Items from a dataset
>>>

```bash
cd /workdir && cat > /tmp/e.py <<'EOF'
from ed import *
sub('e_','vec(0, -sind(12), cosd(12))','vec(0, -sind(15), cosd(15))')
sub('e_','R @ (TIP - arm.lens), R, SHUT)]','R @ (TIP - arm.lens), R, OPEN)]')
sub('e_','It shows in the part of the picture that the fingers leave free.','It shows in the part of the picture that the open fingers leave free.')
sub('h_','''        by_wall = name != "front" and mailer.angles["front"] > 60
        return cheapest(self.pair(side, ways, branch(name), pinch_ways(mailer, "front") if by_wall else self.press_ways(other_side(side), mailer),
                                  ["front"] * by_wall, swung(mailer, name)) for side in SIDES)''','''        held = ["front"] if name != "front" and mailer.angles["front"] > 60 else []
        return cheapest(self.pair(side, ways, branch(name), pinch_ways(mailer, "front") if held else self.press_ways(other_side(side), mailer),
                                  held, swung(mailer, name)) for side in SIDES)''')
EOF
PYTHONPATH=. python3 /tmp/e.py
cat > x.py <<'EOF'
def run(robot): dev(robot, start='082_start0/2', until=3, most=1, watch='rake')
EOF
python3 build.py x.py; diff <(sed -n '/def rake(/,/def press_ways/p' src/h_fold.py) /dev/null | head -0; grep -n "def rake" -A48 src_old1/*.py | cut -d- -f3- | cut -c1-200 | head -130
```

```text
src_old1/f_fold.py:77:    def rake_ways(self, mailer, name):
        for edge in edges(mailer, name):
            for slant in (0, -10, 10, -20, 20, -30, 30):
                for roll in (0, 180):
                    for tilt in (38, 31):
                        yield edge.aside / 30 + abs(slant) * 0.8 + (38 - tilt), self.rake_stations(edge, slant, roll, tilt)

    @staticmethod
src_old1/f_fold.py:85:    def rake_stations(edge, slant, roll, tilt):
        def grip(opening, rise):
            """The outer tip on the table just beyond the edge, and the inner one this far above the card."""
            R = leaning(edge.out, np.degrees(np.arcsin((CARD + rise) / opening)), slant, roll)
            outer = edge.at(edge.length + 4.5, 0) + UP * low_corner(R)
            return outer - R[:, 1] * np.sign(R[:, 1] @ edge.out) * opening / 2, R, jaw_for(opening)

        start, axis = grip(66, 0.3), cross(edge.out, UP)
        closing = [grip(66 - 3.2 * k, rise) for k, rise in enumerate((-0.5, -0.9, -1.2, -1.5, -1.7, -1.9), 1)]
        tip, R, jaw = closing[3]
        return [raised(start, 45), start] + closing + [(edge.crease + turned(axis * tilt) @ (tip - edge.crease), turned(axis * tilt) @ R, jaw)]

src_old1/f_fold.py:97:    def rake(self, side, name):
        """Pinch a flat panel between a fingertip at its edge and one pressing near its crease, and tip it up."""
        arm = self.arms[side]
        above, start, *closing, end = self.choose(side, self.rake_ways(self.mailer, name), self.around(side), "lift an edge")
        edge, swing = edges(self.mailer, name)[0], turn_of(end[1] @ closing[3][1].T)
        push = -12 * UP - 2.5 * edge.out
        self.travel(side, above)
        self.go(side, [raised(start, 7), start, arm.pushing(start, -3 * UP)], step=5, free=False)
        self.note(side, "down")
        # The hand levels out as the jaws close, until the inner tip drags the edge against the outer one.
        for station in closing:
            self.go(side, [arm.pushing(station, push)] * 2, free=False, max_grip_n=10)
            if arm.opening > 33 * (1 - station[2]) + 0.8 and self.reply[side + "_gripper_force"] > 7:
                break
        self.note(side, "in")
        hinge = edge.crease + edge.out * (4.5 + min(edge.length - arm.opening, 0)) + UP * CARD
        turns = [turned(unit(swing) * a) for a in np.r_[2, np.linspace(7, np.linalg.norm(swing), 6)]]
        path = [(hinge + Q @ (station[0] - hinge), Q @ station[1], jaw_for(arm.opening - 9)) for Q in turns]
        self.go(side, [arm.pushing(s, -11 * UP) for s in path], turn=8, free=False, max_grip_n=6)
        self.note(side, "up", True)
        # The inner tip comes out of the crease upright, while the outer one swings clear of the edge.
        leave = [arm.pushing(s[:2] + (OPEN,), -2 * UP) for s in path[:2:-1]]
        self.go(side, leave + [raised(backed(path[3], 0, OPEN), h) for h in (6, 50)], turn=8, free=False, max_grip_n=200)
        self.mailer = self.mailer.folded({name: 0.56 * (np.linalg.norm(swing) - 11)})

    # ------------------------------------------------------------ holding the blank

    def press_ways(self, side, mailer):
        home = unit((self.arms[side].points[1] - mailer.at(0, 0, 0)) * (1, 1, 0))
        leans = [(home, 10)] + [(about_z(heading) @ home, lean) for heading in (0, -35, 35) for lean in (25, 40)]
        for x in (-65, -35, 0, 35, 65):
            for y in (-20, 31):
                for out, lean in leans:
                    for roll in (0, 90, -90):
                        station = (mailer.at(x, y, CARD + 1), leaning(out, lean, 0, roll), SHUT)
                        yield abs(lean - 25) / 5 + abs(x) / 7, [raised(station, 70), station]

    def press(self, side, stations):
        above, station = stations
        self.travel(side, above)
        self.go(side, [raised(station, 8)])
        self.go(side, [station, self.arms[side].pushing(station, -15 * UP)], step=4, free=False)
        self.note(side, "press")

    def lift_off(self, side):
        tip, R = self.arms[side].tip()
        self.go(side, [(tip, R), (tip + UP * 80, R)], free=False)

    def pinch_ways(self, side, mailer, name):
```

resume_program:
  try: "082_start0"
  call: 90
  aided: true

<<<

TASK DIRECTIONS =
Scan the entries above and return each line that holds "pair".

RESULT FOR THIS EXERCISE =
        return cheapest(self.pair(side, ways, branch(name), pinch_ways(mailer, "front") if by_wall else self.press_ways(other_side(side), mailer),
        return cheapest(self.pair(side, ways, branch(name), pinch_ways(mailer, "front") if held else self.press_ways(other_side(side), mailer),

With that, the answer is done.